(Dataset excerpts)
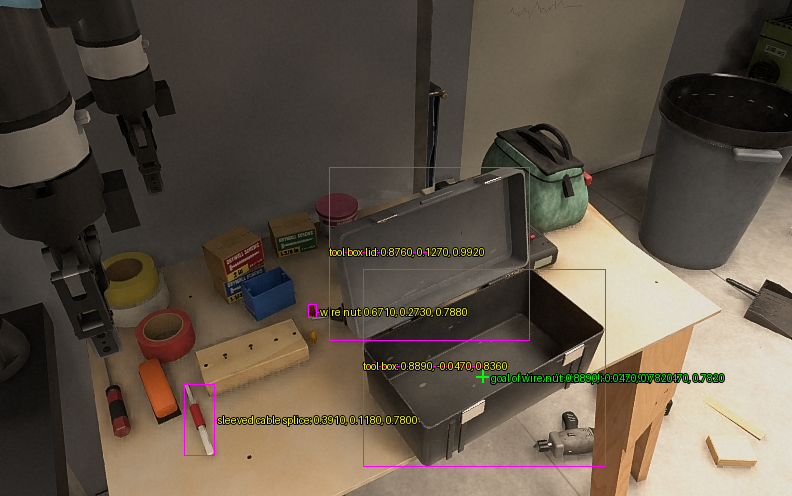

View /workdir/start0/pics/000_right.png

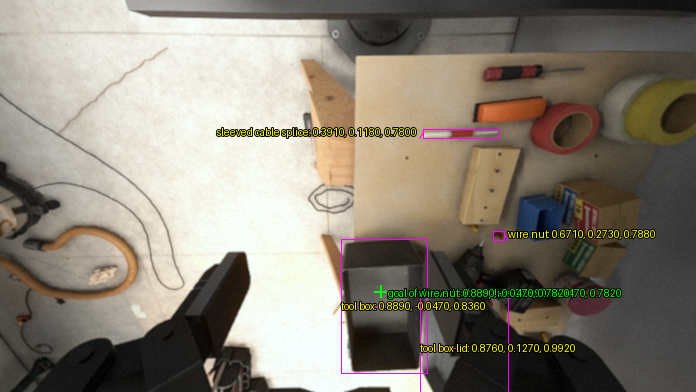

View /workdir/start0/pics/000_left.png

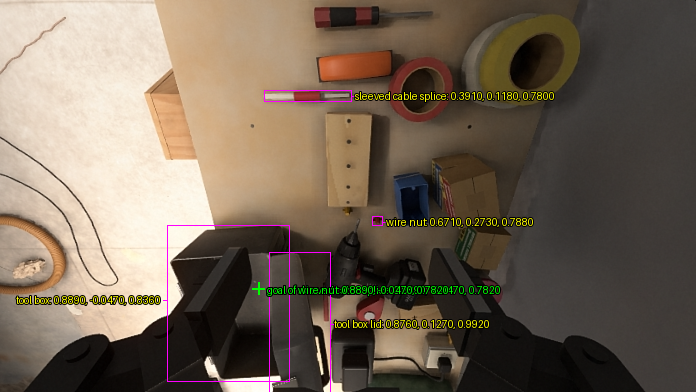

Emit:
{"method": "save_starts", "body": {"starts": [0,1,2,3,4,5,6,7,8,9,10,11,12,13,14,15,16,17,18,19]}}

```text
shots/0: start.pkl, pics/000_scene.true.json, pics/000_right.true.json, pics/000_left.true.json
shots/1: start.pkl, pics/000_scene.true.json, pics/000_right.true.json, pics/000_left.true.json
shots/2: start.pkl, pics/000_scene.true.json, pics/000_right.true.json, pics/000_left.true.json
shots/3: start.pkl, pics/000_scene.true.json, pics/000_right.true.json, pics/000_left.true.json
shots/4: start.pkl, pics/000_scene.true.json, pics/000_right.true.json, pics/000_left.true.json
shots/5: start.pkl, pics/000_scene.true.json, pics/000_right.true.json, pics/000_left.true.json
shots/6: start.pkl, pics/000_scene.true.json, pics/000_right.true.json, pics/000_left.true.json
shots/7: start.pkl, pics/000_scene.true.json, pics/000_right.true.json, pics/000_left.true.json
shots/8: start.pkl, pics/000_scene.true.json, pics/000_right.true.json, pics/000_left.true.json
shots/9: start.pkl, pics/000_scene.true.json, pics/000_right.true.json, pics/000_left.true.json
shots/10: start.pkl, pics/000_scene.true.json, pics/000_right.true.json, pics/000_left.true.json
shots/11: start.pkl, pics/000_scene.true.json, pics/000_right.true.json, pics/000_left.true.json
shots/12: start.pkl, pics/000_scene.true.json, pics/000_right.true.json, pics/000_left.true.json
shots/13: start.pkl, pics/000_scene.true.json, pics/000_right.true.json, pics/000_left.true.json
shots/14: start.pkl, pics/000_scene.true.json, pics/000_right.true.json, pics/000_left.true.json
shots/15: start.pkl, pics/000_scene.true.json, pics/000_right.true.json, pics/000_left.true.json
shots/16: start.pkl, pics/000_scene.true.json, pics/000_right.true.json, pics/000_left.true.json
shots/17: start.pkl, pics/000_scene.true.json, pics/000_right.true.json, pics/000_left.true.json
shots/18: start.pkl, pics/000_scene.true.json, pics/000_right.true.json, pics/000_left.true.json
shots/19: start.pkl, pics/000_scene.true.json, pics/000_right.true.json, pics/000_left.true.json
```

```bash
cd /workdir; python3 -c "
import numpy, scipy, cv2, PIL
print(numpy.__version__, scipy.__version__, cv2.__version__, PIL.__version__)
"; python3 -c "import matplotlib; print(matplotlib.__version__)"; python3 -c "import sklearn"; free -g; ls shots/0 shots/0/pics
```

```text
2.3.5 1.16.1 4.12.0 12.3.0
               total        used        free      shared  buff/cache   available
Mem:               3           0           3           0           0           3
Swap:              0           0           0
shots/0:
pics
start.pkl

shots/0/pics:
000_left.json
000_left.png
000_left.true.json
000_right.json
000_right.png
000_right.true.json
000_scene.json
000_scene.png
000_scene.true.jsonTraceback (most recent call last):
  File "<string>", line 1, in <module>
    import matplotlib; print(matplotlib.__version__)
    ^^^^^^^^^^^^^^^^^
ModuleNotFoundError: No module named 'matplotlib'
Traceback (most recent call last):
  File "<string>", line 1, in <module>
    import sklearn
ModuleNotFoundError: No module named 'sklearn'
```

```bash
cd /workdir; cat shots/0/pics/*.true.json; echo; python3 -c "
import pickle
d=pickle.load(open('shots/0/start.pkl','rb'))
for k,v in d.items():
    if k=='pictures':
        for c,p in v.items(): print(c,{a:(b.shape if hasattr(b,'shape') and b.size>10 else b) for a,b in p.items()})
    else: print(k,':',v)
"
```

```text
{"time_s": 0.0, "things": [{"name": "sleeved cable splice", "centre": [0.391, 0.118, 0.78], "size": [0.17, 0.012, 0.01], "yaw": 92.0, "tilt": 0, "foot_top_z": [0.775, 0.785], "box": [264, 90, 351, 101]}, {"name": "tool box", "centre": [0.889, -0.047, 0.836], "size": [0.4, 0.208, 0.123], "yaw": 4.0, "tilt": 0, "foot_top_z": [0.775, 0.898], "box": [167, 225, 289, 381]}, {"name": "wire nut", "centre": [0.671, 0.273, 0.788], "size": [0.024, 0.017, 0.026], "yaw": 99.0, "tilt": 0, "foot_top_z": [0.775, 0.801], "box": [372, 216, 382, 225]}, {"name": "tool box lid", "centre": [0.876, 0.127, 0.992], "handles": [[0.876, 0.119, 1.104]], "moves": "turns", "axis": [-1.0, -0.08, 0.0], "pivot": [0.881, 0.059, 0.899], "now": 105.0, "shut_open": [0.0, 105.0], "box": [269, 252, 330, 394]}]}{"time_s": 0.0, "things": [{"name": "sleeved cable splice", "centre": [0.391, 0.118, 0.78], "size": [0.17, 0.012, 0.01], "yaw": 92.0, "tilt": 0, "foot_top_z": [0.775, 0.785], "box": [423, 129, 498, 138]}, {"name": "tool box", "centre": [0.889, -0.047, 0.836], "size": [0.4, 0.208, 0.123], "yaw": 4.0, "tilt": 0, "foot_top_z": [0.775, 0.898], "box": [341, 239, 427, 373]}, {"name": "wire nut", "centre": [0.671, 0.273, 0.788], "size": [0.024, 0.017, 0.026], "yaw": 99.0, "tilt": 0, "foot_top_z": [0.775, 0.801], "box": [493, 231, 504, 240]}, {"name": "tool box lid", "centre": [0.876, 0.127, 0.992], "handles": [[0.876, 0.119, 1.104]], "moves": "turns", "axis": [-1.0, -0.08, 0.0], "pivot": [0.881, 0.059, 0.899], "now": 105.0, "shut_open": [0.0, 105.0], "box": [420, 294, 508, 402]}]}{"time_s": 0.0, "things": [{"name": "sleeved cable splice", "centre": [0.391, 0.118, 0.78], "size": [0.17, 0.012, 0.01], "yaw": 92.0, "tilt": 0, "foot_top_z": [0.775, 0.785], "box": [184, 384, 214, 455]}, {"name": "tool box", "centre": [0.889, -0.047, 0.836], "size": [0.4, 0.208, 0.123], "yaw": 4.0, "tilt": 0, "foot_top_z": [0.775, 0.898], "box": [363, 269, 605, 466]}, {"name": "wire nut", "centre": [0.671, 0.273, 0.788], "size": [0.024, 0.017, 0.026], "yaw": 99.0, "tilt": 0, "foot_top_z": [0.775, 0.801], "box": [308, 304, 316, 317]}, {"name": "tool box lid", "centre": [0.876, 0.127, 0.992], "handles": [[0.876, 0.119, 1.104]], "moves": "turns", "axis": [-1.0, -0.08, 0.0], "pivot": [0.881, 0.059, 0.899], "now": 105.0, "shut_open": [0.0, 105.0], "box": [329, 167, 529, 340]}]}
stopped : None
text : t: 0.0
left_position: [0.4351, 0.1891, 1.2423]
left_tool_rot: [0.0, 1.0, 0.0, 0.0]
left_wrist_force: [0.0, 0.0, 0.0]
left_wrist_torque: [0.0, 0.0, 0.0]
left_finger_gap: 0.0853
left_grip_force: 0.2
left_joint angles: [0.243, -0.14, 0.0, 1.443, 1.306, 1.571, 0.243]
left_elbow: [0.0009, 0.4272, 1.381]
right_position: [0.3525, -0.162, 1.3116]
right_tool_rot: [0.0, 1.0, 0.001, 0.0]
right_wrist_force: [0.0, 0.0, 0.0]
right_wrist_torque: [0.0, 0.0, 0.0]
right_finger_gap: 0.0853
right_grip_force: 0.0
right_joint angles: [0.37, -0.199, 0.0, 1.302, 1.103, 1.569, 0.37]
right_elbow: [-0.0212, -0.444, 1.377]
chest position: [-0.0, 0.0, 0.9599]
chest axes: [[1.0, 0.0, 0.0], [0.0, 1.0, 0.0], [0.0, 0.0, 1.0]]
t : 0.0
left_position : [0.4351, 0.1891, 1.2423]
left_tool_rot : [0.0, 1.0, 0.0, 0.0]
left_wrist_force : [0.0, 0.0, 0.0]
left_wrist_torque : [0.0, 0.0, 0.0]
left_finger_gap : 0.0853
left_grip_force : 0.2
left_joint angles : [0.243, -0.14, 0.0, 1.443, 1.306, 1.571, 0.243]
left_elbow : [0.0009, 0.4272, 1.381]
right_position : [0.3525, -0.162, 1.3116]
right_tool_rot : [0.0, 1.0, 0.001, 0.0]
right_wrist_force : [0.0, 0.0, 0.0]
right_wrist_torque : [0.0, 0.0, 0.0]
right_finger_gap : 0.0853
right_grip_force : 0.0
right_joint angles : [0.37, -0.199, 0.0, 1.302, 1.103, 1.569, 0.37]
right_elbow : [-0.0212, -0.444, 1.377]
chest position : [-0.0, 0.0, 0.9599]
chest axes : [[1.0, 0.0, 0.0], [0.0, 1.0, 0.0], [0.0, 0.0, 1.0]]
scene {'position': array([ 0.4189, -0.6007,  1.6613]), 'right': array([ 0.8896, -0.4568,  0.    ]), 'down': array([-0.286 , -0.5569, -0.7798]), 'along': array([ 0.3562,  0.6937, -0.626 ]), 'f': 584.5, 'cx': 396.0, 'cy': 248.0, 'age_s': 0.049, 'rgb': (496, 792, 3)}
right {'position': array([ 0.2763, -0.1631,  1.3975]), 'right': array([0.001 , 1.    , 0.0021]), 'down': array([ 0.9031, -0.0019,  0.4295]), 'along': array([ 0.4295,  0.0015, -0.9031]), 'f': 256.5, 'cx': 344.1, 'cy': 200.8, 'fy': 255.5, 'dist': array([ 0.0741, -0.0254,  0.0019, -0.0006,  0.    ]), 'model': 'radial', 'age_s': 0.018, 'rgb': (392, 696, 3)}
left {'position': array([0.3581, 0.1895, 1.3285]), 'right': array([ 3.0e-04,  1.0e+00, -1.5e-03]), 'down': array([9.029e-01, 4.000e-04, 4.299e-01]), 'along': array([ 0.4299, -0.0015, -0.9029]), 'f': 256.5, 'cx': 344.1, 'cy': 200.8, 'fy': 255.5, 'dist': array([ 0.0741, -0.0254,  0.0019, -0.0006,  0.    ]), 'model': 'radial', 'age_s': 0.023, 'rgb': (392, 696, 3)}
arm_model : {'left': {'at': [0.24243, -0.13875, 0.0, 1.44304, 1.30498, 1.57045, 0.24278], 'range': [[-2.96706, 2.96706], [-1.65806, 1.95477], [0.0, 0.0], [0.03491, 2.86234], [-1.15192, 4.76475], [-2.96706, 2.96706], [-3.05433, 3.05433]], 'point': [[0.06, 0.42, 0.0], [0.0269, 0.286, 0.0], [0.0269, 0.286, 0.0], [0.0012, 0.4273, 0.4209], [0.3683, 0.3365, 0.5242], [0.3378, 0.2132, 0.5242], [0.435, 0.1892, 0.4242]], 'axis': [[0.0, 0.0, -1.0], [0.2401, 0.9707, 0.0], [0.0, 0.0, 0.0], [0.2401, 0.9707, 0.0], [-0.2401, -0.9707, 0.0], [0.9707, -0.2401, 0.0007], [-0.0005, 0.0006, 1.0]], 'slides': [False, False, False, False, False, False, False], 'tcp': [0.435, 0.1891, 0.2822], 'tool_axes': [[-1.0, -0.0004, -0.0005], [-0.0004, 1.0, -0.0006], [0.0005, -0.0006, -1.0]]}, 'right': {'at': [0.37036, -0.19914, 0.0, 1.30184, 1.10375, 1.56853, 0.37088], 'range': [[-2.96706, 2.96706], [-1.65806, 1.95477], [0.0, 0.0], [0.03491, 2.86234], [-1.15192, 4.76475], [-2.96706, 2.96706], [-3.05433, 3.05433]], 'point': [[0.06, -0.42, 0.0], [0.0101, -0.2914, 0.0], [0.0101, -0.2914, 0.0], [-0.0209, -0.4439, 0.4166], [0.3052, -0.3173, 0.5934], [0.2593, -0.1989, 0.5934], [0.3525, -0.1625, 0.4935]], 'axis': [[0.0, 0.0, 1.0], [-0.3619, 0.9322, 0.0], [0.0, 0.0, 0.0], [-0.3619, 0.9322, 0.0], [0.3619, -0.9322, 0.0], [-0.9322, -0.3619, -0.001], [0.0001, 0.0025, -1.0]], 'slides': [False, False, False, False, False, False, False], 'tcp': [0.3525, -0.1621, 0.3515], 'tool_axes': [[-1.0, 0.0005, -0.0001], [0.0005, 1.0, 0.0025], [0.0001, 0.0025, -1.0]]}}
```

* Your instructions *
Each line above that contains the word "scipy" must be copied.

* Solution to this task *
import numpy, scipy, cv2, PIL
print(numpy.__version__, scipy.__version__, cv2.__version__, PIL.__version__)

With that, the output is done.